Unlock the Power of Custom SWC Plugins: A Step-by-Step Guide
The world of frontend web development is constantly evolving, and one of the most exciting recent developments is the emergence of Speedy Web Compiler (SWC). As a high-performance JavaScript/TypeScript compiler written in Rust, SWC has the potential to revolutionize the way we approach build pipelines for modern web projects. In this article, we’ll delve into the world of custom SWC plugins, exploring how to write, compile, and integrate them into your webpack builds.
A Word of Caution
Before we dive in, it’s essential to note that the SWC plugin system is still experimental. As such, you should be prepared to deal with potential API instability and breaking changes. However, the concepts and approaches shared in this article should remain valid, even as the APIs evolve.
Setting Up the Project
To get started, we’ll create a simple plugin that transforms console.log statements into console.debug statements. While this plugin may not be particularly useful in real-life scenarios, it serves as an excellent example to demonstrate the basic concepts of SWC plugin development.

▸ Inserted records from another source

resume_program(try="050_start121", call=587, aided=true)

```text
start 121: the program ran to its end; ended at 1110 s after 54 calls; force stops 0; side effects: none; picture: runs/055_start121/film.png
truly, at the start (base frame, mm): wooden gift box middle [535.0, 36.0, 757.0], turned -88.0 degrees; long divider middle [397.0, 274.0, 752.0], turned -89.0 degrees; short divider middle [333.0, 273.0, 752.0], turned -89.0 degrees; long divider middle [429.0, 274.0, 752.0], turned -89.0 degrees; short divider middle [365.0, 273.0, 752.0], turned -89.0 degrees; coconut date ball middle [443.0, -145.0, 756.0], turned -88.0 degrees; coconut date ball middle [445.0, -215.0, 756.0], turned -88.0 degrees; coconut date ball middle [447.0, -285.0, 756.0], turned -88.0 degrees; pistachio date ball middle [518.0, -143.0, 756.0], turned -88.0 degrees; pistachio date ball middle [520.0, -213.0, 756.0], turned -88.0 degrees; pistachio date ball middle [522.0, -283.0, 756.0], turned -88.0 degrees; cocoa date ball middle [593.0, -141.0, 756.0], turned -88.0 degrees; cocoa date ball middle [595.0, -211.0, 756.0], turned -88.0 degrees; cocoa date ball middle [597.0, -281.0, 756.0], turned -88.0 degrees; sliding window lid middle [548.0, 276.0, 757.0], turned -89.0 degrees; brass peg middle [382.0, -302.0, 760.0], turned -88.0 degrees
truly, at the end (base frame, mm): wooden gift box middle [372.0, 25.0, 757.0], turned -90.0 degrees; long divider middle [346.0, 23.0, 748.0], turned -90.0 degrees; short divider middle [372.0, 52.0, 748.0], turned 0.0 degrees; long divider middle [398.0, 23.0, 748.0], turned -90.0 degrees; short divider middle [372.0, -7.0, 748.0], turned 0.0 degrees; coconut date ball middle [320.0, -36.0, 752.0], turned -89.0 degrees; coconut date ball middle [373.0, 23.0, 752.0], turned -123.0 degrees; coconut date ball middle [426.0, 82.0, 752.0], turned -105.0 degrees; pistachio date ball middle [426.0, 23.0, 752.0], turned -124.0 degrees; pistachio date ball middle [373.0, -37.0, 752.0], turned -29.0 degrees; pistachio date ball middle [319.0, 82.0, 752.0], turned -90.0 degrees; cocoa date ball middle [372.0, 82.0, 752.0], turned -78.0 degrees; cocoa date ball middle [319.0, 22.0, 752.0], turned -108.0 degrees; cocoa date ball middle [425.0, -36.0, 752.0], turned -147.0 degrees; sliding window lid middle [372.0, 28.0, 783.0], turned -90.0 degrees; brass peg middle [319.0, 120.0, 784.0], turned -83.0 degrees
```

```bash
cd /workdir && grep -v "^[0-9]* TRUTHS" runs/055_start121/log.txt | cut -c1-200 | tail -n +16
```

First, let’s install the SWC command-line interface using Rust nightly-2022-09-23. We’ll also add a Wasm compile target and create a new SWC plugin project.
Implementing the SWC Plugin
With our project set up, let’s start implementing our custom SWC plugin. We’ll use the swc_core v.0.69 and implement the VisitMut trait for a given struct called TransformVisitor. This trait allows us to implement various methods that will be called when the Abstract Syntax Tree (AST) is traversed.
In our example, we’ll implement the visit_mut_call_expr method, which will be called whenever a call expression, such as console.log(), is encountered. We’ll also introduce some constants and implement our actual plugin logic, including drilling down the AST of the call expression and updating the callee to use the debug call instead of the log call.
Creating the Plugin Test Cases
Once we’ve implemented our logic, let’s create some test cases to ensure everything is working as expected. We’ll use the test-harness macro to create test cases for our plugin and run them using cargo test.
Building the SWC Plugin
With our plugin tested and validated, let’s build it using the following command: wasm-pack build --target wasm32-wasi. This will create our Wasm file, which we can then use in our webpack configuration.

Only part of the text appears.